All cells require an adequate blood supply to survive. Cancer cells, since they tend to replicate faster than normal cells, require an even greater blood supply. In order to achieve this, many tumors, including pancreatic neuroendocrine tumors, undergo angiogenesis, the development of new blood vessels.
In 2011, sunitinib malate (an angiogenesis inhibitor) was approved by the US FDA to treat patients with pancreatic neuroendocrine tumors. This was an important advance, however; therapeutic resistance frequently emerges over time. A better understanding of why resistance emerges and strategies to overcome resistance are needed.
Identify and investigate the composition and function of innate immune cells in human pancreatic neuroendocrine tumors.
Elucidate the functional significance of Gr1- and Gr1+ innate immune cell oscillation in the proangiogenic relapse and identify combinatorial treatment modalities that sustain response to sunitinib and sorafenib.
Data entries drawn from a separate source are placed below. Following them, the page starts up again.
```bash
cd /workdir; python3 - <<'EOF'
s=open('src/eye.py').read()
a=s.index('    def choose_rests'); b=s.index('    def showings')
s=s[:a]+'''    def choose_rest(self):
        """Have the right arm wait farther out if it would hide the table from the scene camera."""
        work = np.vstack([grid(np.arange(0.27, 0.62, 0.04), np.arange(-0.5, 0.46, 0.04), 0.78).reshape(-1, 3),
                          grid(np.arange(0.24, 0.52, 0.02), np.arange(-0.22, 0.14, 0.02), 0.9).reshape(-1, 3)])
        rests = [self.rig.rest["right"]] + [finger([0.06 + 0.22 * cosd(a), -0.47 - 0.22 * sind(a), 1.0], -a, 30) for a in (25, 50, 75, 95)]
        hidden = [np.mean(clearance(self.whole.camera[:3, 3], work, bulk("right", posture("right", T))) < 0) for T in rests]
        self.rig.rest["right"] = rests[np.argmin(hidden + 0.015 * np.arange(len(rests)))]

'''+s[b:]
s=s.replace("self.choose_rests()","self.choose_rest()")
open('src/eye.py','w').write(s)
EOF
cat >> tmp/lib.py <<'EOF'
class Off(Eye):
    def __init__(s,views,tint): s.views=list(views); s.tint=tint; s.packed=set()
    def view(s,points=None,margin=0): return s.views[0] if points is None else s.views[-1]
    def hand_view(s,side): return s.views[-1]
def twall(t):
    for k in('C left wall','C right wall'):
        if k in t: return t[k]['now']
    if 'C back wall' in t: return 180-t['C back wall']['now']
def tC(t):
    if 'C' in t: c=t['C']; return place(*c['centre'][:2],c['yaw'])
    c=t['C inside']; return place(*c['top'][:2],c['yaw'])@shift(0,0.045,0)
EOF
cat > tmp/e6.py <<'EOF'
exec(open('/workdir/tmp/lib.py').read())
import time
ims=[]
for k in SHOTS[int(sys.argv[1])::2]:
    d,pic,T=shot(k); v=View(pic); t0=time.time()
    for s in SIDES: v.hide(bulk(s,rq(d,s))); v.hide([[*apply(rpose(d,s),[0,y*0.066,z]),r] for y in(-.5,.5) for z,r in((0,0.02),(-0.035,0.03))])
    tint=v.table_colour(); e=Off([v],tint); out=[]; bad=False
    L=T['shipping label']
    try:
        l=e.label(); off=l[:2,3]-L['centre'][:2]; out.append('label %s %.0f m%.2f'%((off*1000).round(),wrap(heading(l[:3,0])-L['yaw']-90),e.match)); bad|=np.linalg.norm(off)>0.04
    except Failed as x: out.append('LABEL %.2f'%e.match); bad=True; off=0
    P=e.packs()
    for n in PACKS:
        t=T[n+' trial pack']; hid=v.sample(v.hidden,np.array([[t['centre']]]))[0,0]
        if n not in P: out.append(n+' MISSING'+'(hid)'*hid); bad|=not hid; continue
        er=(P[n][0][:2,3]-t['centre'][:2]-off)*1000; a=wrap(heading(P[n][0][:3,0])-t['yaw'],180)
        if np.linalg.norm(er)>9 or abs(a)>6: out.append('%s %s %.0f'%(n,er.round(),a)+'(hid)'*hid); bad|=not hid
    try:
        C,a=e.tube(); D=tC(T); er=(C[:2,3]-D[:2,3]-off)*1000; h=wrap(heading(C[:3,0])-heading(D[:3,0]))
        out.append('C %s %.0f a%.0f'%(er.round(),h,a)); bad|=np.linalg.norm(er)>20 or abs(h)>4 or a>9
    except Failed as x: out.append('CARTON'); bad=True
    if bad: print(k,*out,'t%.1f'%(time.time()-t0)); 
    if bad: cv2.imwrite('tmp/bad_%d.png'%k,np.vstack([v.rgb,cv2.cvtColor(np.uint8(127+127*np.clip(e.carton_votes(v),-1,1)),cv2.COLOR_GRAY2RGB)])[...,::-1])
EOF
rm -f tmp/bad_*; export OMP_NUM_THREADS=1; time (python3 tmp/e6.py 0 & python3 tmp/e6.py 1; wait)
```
Advanced pancreatic neuroendocrine tumors (PNETs) are a lethal group of tumors for which no standard therapy exists. New therapies are desperately needed to improve the quality of life and survival of PNET patients. Inhibitors of the VEGF-signaling pathways have yielded promising results and the angiogenesis inhibitor sunitinib was recently FDA approved in PNET patients with advanced disease. Notwithstanding, the beneficial effects are transient and demonstrate the limitations of one of the so far most promising drugs for PNET patients that facilitate tumor stasis instead of shrinkage and is successful only in a subset of patients. Inevitably, the tumors begin to grow again and the disease progresses, after a fleeting period of clinical benefit that is typically measured in months.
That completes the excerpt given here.